1 Toen sprak de HEERE tot Mozes, zeggende:
2 Spreek tot de kinderen Israels, en neem van hen voor elk vaderlijk huis een staf, van al hun oversten, naar het huis hunner vaderen, twaalf staven; eens iegelijken naam zult gij schrijven op zijn staf.
3 Doch Aarons naam zult gij schrijven op den staf van Levi; want een staf zal er zijn voor het hoofd van het huis hunner vaderen.
4 En gij zult ze wegleggen in de tent der samenkomst, voor de getuigenis, waarheen Ik met ulieden samenkomen zal.
5 En het zal geschieden, dat de staf des mans, welke Ik zal verkoren hebben, zal bloeien; en Ik zal stillen de murmureringen van de kinderen Israels tegen Mij, welke zij tegen ulieden murmureerden.
6 Mozes dan sprak tot de kinderen Israels, en al hun oversten gaven aan hem een staf, voor elken overste een staf, naar het huis hunner vaderen, twaalf staven; Aarons staf was ook onder hun staven.
7 En Mozes legde deze staven weg, voor het aangezicht des HEEREN, in de tent der getuigenis.

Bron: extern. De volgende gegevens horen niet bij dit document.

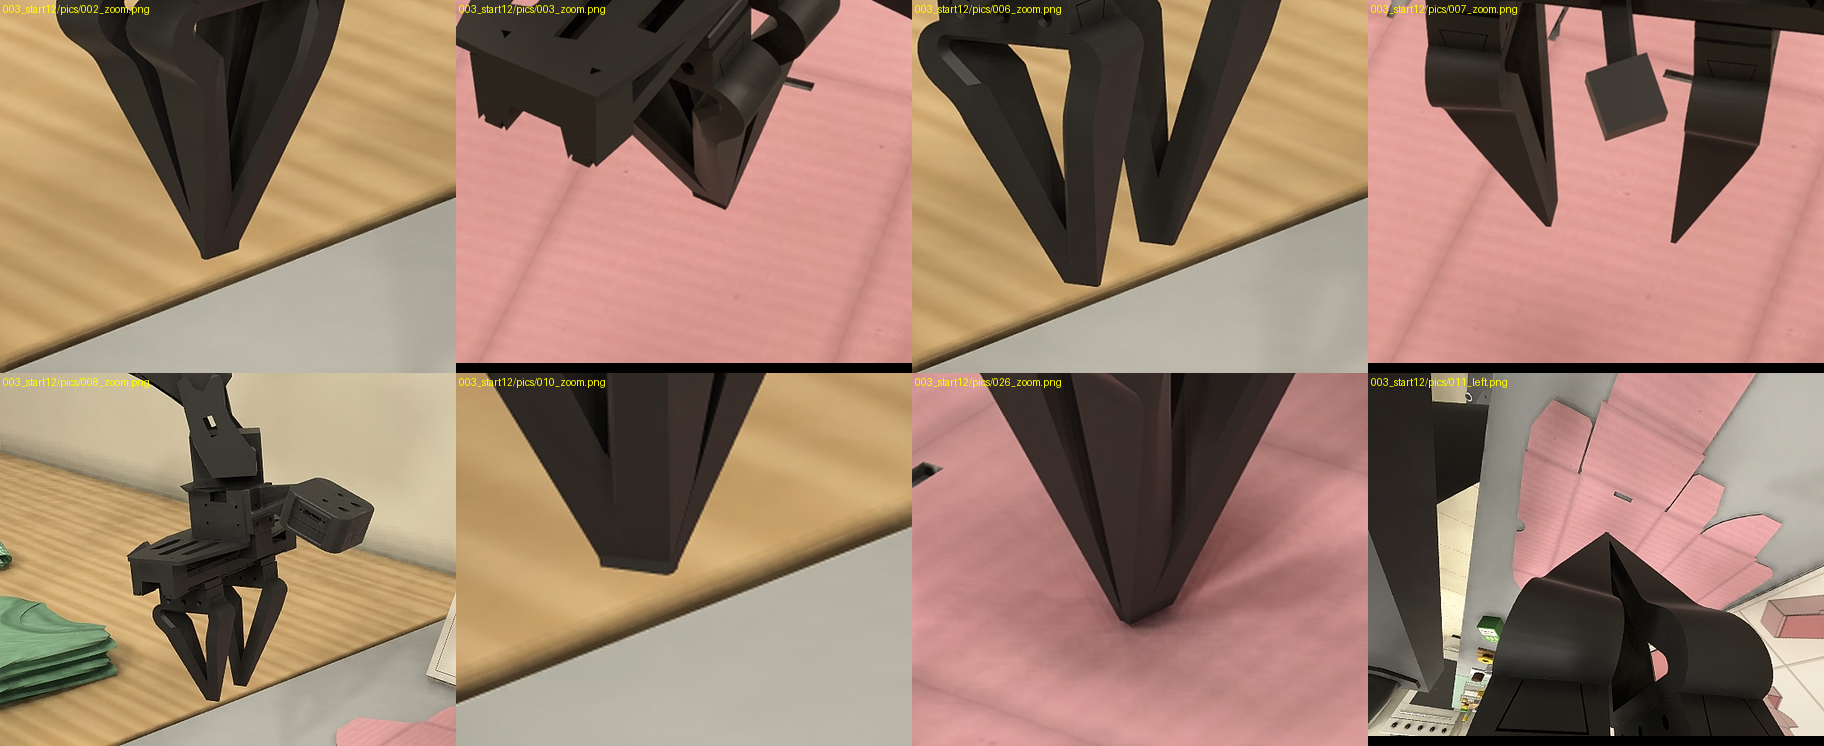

8 Het geschiedde nu des anderen daags, dat Mozes in de tent der getuigenis inging; en ziet, Aarons staf, voor het huis van Levi, bloeide; want hij bracht bloeisel voort, en bloesemde bloesem, en droeg amandelen.
9 Toen bracht Mozes al deze staven uit, van voor het aangezicht des HEEREN, tot al de kinderen Israels; en zij zagen het, en namen elk zijn staf.
10 Toen zeide de HEERE tot Mozes: Breng de staf van Aaron weder voor de getuigenis, in bewaring, tot een teken voor de wederspannige kinderen; alzo zult gij een einde maken van hun murmureringen tegen Mij, dat zij niet sterven.
11 En Mozes deed het; gelijk als de HEERE hem geboden had, alzo deed hij.
12 Toen spraken de kinderen Israels tot Mozes, zeggende: Zie, wij geven den geest, wij vergaan, wij allen vergaan!
13 Al wie enigzins nadert tot den tabernakel des HEEREN, zal sterven; zullen wij dan den geest gevende verdaan worden?
1 Disse Jeová a Moisés:
2 Fala aos filhos de Israel, e recebe deles varas, uma pela casa de cada pai de todos os seus príncipes segundo as casas de seus pais, isto é, doze varas; escreve o nome de cada um sobre a sua vara.
3 Escreverás o nome de Arão sobre a vara de Levi, porque cada cabeça das casas de seus pais terá uma vara.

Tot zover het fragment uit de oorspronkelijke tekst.